От Асы-Гешла Абрам отправился к Иде, на Свентокшискую. Прошло то время, когда Абрам ездил по городу в дрожках. Он сел в трамвай. Мастерская Иды и квартира по соседству находились на пятом этаже. Лифт не работал, и Абрам стал медленно подниматься по ступенькам, останавливаясь, чтобы отдышаться. Он закурил сигару и прислушался.
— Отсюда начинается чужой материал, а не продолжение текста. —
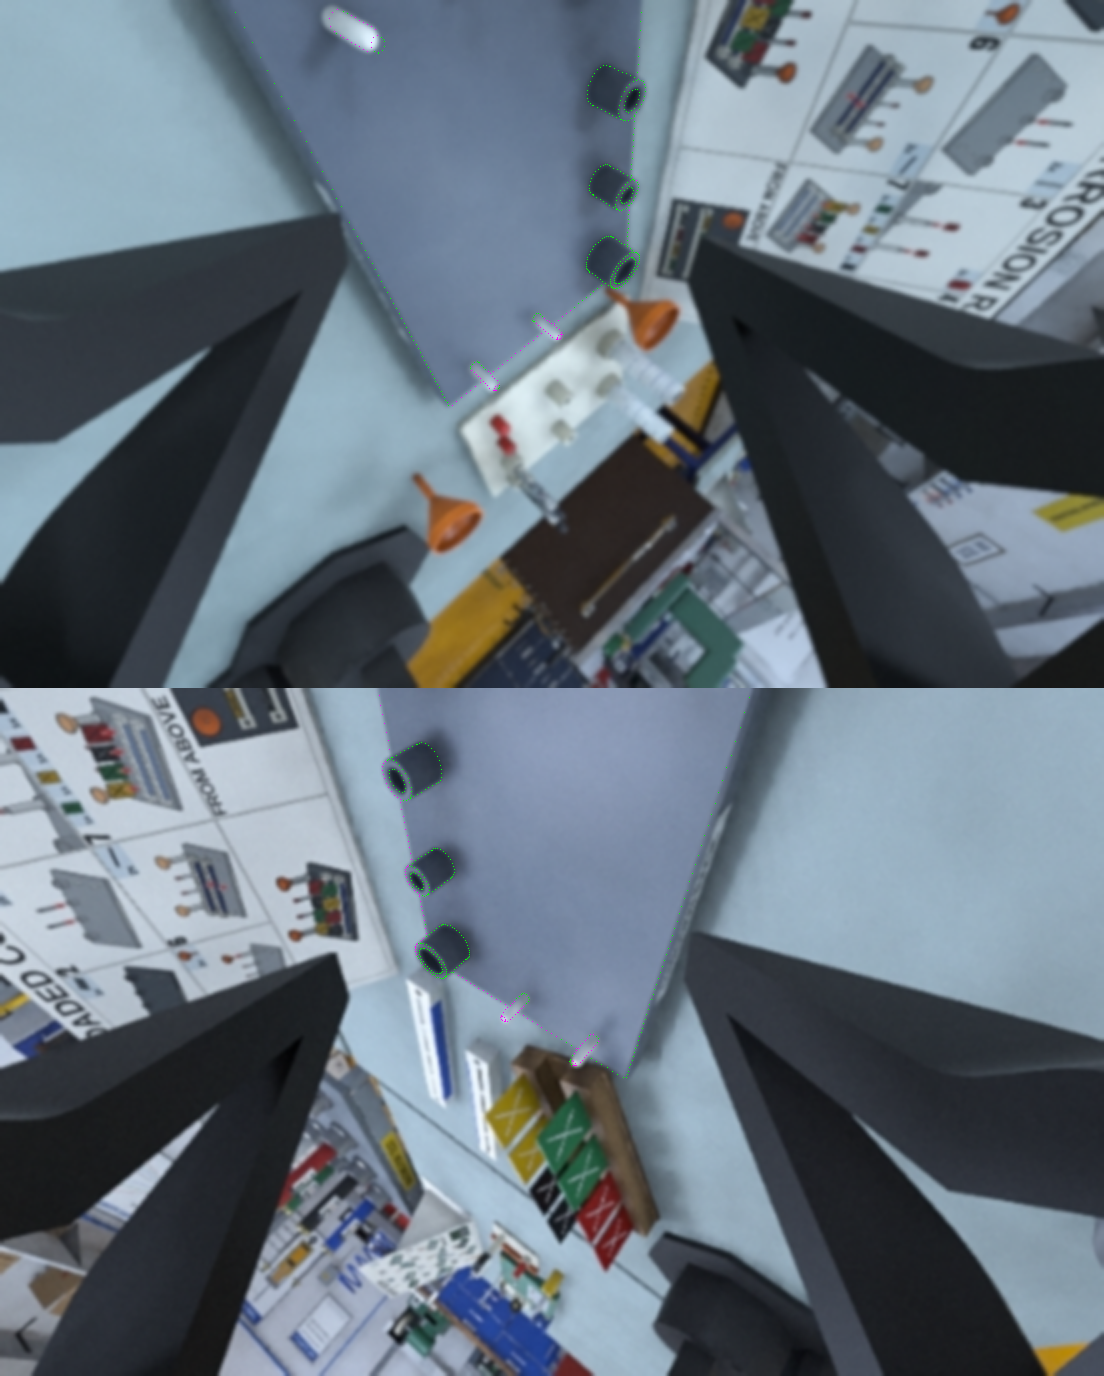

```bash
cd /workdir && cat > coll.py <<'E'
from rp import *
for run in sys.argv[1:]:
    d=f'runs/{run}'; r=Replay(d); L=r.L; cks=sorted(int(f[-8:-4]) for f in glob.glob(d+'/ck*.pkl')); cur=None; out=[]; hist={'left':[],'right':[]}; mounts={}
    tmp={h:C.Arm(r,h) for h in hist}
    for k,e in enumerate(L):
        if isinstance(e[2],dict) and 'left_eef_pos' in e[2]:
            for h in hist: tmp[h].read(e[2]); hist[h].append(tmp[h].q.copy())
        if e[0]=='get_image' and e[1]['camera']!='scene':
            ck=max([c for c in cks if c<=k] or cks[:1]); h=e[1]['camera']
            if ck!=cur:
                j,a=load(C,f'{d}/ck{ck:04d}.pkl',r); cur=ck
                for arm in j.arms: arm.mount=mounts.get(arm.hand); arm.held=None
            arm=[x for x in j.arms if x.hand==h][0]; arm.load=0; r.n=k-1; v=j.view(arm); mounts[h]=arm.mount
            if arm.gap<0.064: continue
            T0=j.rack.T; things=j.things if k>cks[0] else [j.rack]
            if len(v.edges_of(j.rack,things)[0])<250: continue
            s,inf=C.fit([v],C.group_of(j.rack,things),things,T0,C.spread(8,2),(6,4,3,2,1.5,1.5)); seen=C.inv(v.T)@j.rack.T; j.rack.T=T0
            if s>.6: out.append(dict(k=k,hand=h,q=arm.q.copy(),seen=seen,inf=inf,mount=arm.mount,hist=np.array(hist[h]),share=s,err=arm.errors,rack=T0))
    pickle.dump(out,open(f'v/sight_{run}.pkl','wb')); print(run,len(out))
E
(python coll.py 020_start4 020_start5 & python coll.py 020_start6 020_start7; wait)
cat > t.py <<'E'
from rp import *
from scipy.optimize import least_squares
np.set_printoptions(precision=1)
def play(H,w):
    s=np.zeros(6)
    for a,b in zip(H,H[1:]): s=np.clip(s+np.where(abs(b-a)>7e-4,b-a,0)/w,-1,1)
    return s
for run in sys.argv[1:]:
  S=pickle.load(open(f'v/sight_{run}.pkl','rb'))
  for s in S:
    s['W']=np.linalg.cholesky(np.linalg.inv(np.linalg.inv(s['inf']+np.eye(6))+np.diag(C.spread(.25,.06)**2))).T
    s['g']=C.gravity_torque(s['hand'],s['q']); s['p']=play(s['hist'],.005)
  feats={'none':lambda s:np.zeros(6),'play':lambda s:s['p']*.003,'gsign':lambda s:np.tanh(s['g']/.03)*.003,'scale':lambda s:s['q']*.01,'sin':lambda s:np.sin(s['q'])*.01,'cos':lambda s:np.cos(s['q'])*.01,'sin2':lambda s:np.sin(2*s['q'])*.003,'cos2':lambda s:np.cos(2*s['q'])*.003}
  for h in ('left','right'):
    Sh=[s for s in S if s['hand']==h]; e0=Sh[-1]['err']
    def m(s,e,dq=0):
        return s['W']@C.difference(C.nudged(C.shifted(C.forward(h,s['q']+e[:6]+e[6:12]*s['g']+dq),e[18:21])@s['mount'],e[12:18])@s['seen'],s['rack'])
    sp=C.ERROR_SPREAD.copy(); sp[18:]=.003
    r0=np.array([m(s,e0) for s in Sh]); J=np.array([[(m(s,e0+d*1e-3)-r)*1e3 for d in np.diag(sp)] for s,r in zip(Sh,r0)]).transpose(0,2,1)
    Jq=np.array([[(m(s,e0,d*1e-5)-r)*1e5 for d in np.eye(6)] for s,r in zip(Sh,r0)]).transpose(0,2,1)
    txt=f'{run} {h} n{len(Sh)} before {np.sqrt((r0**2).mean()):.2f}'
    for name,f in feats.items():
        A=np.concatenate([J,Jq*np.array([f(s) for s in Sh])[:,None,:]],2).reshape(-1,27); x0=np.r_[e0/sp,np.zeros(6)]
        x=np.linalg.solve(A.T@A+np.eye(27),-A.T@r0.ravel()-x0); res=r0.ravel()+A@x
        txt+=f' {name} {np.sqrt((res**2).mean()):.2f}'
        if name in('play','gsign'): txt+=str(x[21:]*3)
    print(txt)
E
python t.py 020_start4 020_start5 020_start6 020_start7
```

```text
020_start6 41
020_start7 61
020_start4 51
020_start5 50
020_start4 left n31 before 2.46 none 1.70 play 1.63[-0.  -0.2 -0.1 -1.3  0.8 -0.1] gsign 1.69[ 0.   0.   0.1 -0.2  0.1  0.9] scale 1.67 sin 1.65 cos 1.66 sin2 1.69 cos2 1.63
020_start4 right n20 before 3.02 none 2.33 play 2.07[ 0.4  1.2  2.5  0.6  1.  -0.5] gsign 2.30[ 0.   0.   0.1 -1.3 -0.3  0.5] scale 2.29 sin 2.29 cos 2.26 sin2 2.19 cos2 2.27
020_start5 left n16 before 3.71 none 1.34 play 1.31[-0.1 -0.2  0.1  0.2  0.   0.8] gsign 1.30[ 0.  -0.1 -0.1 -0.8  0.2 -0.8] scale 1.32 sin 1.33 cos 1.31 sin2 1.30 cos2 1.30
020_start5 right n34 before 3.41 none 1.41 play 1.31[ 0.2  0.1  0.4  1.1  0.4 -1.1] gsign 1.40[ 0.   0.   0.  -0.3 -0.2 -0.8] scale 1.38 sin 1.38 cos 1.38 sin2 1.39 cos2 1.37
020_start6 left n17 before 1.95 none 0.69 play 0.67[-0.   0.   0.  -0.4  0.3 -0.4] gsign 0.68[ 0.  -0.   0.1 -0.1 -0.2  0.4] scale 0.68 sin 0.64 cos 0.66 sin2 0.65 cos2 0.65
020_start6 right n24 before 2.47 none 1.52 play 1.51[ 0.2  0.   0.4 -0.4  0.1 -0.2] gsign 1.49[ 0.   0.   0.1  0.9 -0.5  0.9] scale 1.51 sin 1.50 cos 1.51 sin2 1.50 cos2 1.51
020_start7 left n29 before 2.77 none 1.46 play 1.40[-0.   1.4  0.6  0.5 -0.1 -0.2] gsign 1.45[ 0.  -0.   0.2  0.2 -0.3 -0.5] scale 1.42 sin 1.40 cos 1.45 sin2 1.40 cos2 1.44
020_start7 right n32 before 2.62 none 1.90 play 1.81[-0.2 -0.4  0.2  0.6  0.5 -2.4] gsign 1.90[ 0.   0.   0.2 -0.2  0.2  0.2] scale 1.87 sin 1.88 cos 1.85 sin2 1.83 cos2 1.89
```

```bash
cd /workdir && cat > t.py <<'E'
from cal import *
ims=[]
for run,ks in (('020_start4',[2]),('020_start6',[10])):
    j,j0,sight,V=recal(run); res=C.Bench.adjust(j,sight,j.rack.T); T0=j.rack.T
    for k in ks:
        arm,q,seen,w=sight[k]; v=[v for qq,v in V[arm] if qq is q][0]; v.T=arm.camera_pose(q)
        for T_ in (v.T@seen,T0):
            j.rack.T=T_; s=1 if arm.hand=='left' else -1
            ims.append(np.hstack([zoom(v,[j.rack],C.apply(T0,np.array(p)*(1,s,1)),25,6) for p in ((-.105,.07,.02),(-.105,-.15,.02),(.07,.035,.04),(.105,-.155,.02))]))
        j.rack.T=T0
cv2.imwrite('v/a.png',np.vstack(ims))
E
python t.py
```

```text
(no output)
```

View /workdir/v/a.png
Всех жильцов он знал наперечет — каждого ребенка, каждого мужчину, каждую шиксу. На втором этаже жил правительственный цензор книг на иврите. Абрам иногда перекидывался с ним словом. На третьем этаже жила престарелая польская графиня, она ходила на костылях с плюшевыми подушечками на подлокотниках. Абрам часто приветствовал ее, открывал ей дверь. Служанка графини однажды призналась Абраму, что забеременела. Абрам написал записку знакомому врачу, и девушке за тридцать злотых сделали аборт.
Сердце у Абрама было никудышное, зато слух отменный. Он слышал все, что происходило в доме. В верхней квартире играли на пианино. Это давал уроки музыки горбун, девочки ходили к нему со всего города. Вот закашлялся, сплюнул, стал сипло дышать астматик, администратор пан Владислав Гальперн. Где-то завывала пластинка с популярной песенкой.
Абрам закрыл глаза. Он любил хорошую музыку и часто ходил на концерты. Но простые песенки, из тех, что мурлыкали себе под нос горничные или распевали уличные певцы, проникали ему в самую душу. Как же прекрасен мир! Как прелестны девушки! И как умно природа разделила год на лето, осень, зиму и весну! Как замечательно, что есть день и ночь, мужчины и женщины, птицы и лошади! Плохо на свете было только одно — смерть. Почему у него, у Абрама, должна быть грудная жаба? Что он будет делать долгими зимними ночами на кладбище в Генсье? И даже если и есть рай, к чему он ему? Варшавские улицы нужны ему куда больше, чем вся мудрость еврейского рая.
Абрам поднялся на последний этаж и открыл Идину дверь ключом. Ида, вероятно, спала. Он включил свет. На застекленной крыше лежал снег. На полу были разбросаны холсты, кисти, бумага, краски. На железной плите стояла кастрюля с непочищенной картошкой. На печной трубе сохли чулки. На стене висел старый портрет Абрама: чернобородый, со сверкающими глазами. Последнее время Ида редко ложилась с Абрамом в постель. Она вечно болела, вечно на все обижалась. На выставки еврейского искусства она свои картины посылать перестала. Молодость ее осталась позади. Ей было сильно за пятьдесят, а то и больше. Ее дочь — она жила в Берлине — сама уже стала матерью. Но огонь в крови горел у нее по-прежнему. Она продолжала устраивать сцены ревности. Никак не могла простить ему Ниночку. Абрам опустился на стул, выпустил изо рта кольца дыма и извлек из кармана жемчужное ожерелье, позаимствованное у Адасы. Он внимательно рассмотрел каждую жемчужину в отдельности. Интересно, работа старая? Даше оно досталось от ее матери, а ее матери, когда та выходила замуж, — от ее матери. Да, люди умирают, а вещи живут. Любому булыжнику на улице — миллионы лет.
В это время из спальни, в винного цвета халате поверх ночной рубашки и в домашних шлепанцах, вышла Ида. Седеющие волосы перевязаны на затылке лентой, лицо смазано кремом.
Абрам раскатисто рассмеялся:
— Еще ползаешь?
Ида вспыхнула:
— А ты хочешь, чтобы меня паралич хватил, да?